Huge fissures open on Hawaiian volcano
PAHOA, Hawaii – Reuters
Two new fissures opened on Hawaii’s Kilauea volcano, hurling bursts of rock and magma with an ear-piercing screech on May 13, threatening nearby homes and prompting authorities to order new evacuations.
One new fissure from was a vivid gouge of magma with smoke pouring out both ends and was the 17th to open on the volcano since it began erupting on May 3. Some 37 buildings have been destroyed and nearly 2,000 people ordered to evacuate in the past 10 days.
Viewed from a helicopter, the crack appeared to be about 300 meters long and among the largest of those fracturing the side of Kilauea, a 1,200-meter volcano with a lake of lava at its summit.
“It is a near-constant roar akin to a full-throttle 747 interspersed with deafening, earth-shattering explosions that hurtle 45-kg lava bombs 30 meters into the air,” said Mark Clawson, 64, who lives uphill from the latest fissure and so far is defying an evacuation order.
Closer to the summit, in the evacuated Leilani Estates neighborhood of about 1,500 people, explosions could be heard in the distance as steam rose from cracks in the roads.
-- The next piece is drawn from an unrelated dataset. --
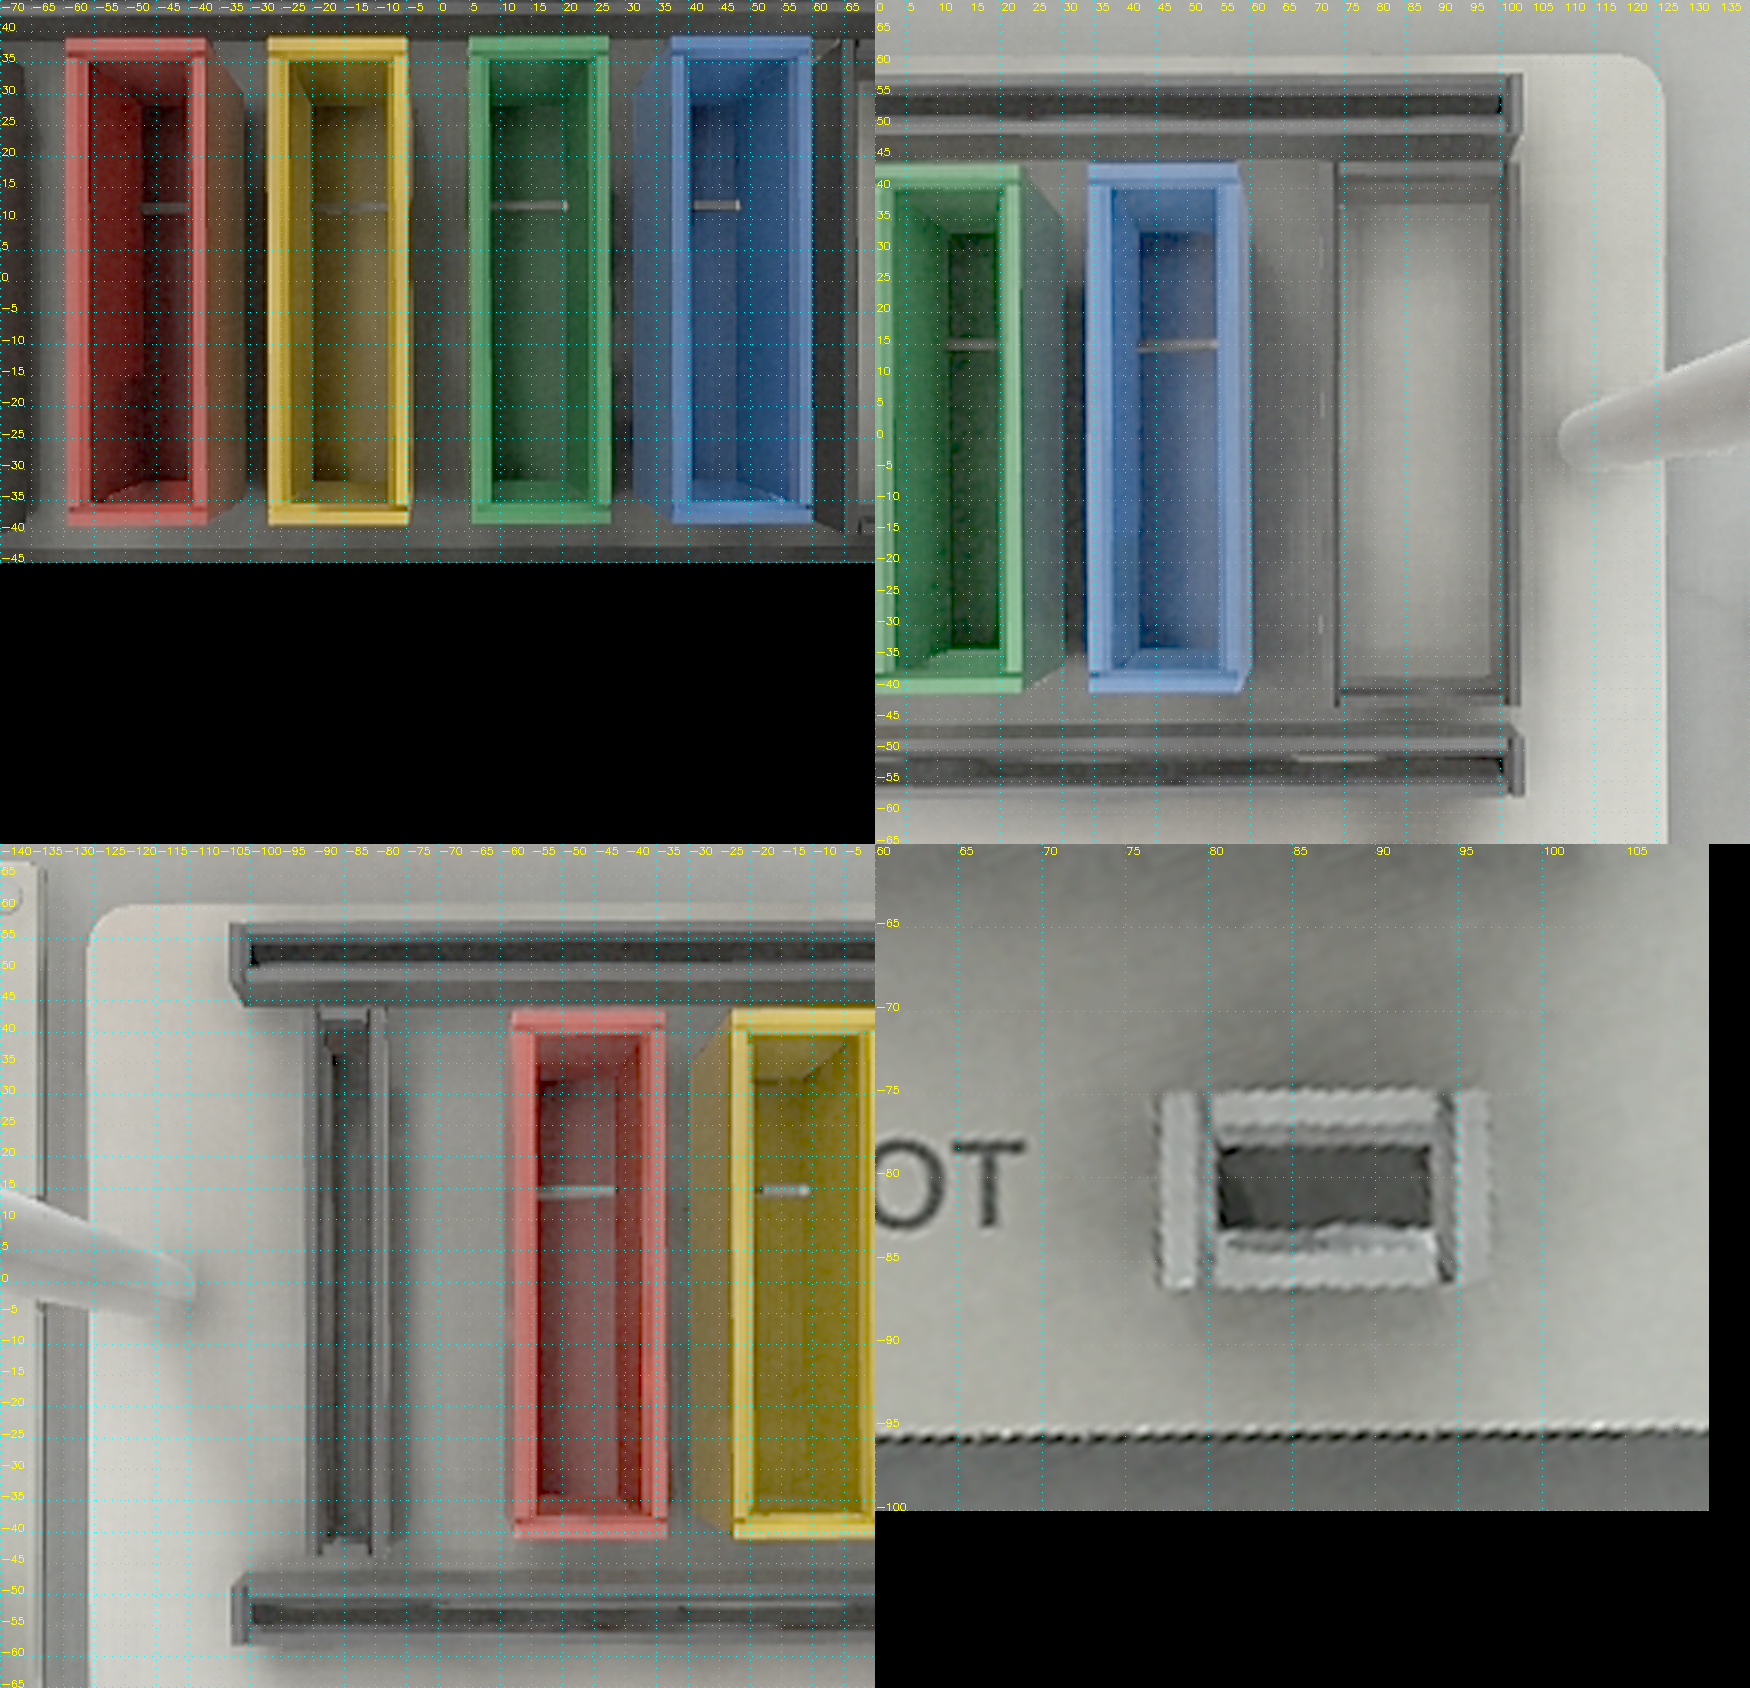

The bulging rim of one fissure wrecked a building, leaving behind torn metal.
In areas where sulfur dioxide emissions were strong, the vegetation turned brown and leafless trees withered.
The U.S. Geological Survey warned that fissures could erupt throughout the area, and Civil Defense officials on May 13 ordered people living on Halekamahina Road to evacuate and be on the alert for gas emissions and lava spatter.